The eating disorder world is a dark place and very hard to understand if you have never been there. My battle began with anorexia when I was 18 years old, which led me to being hospitalized by the age of 19. Throughout all my treatments, therapy sessions, living with other diagnosed individuals and doing my own research, I have found that people dealing with this illness have the same thinking patterns. We may have different stories and come from different places, but our feelings, emotions and actions are very similar. We live in a culture of secrecy and because of this, society is misinformed about the deadly truth of eating disorders. It is a very complicated illness and may take time for the world to understand all aspects of it. To help teach and spread awareness, here are 30 things someone with an eating disorder wish they could tell you:
- I have an eating disorder. I am not an eating disorder.

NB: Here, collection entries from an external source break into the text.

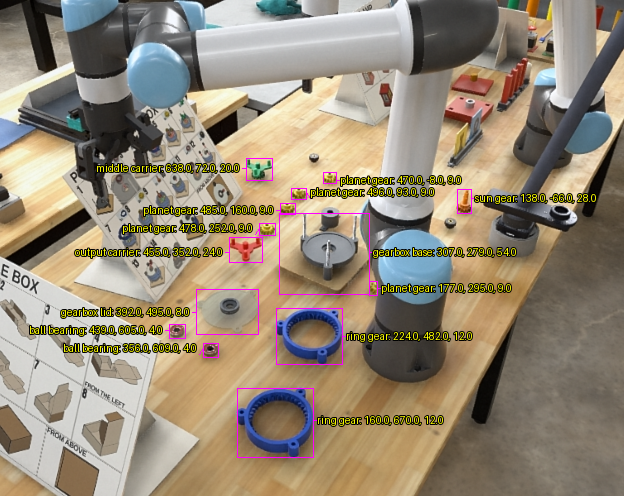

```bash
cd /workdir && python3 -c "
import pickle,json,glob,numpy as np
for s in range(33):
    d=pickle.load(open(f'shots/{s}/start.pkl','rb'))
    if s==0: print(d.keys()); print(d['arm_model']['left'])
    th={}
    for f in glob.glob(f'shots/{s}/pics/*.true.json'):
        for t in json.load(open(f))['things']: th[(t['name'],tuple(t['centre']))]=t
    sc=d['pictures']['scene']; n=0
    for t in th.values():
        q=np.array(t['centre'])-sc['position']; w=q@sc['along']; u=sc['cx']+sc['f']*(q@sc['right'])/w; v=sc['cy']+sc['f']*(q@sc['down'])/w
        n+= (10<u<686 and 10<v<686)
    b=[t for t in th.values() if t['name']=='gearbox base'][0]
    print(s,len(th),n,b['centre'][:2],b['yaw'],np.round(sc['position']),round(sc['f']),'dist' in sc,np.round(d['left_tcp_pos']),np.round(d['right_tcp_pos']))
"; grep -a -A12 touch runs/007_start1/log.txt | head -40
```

- It’s not a lifestyle choice. It’s a serious illness.
- An eating disorder is an addiction just as much as an alcohol or drug addiction.
- Eating disorders just don’t take over your eating habits, they dominate your entire life; every thought, every action.
- The eating disorder world is a dark and lonely place. If I let you know my secrets, I trust you more than anything. Please don’t take advantage of that trust.
- Eating disorders are best friends with anxiety. I’m always on the go, strictly follow my own schedule and I won’t let you break my routine.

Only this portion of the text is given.